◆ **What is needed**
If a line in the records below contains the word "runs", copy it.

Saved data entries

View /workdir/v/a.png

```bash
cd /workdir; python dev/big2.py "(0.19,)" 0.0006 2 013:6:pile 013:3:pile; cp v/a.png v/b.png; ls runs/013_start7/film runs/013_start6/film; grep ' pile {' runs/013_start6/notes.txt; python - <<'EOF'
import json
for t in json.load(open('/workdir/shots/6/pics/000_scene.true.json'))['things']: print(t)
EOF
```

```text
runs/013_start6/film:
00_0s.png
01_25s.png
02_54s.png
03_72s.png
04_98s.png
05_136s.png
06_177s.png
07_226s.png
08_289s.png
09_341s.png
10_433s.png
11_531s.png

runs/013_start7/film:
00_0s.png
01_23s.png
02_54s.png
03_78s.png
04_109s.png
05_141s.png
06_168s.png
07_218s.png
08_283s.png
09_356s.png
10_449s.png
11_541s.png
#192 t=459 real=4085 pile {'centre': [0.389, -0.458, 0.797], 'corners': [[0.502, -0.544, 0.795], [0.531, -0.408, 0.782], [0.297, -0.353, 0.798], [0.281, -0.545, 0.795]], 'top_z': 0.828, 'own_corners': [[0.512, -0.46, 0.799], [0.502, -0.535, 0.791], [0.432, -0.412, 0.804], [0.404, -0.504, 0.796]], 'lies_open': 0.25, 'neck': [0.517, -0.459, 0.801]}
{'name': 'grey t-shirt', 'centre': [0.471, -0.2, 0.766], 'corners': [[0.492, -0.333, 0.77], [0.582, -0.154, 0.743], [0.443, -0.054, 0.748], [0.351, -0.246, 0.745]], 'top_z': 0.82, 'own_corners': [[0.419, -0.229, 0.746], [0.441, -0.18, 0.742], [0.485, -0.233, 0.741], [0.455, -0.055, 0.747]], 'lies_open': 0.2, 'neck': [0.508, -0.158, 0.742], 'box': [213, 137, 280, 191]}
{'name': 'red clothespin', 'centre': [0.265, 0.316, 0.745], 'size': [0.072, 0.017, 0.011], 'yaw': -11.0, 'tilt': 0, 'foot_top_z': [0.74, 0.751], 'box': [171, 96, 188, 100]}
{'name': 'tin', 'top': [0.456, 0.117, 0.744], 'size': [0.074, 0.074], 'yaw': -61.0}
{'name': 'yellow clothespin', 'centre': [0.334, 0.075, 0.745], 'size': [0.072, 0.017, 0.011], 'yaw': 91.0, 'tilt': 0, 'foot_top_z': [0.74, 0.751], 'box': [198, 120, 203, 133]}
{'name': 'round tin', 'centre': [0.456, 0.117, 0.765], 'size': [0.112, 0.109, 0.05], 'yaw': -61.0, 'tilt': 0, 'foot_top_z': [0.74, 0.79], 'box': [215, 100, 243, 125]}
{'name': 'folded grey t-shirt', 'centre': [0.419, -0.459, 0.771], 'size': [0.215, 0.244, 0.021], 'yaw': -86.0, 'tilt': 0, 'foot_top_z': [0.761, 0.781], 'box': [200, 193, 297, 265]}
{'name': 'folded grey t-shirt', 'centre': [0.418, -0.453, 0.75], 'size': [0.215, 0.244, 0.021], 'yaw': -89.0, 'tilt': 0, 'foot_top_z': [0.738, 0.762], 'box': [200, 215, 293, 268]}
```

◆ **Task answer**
cd /workdir; python dev/big2.py "(0.19,)" 0.0006 2 013:6:pile 013:3:pile; cp v/a.png v/b.png; ls runs/013_start7/film runs/013_start6/film; grep ' pile {' runs/013_start6/notes.txt; python - <<'EOF'
runs/013_start6/film:
runs/013_start7/film:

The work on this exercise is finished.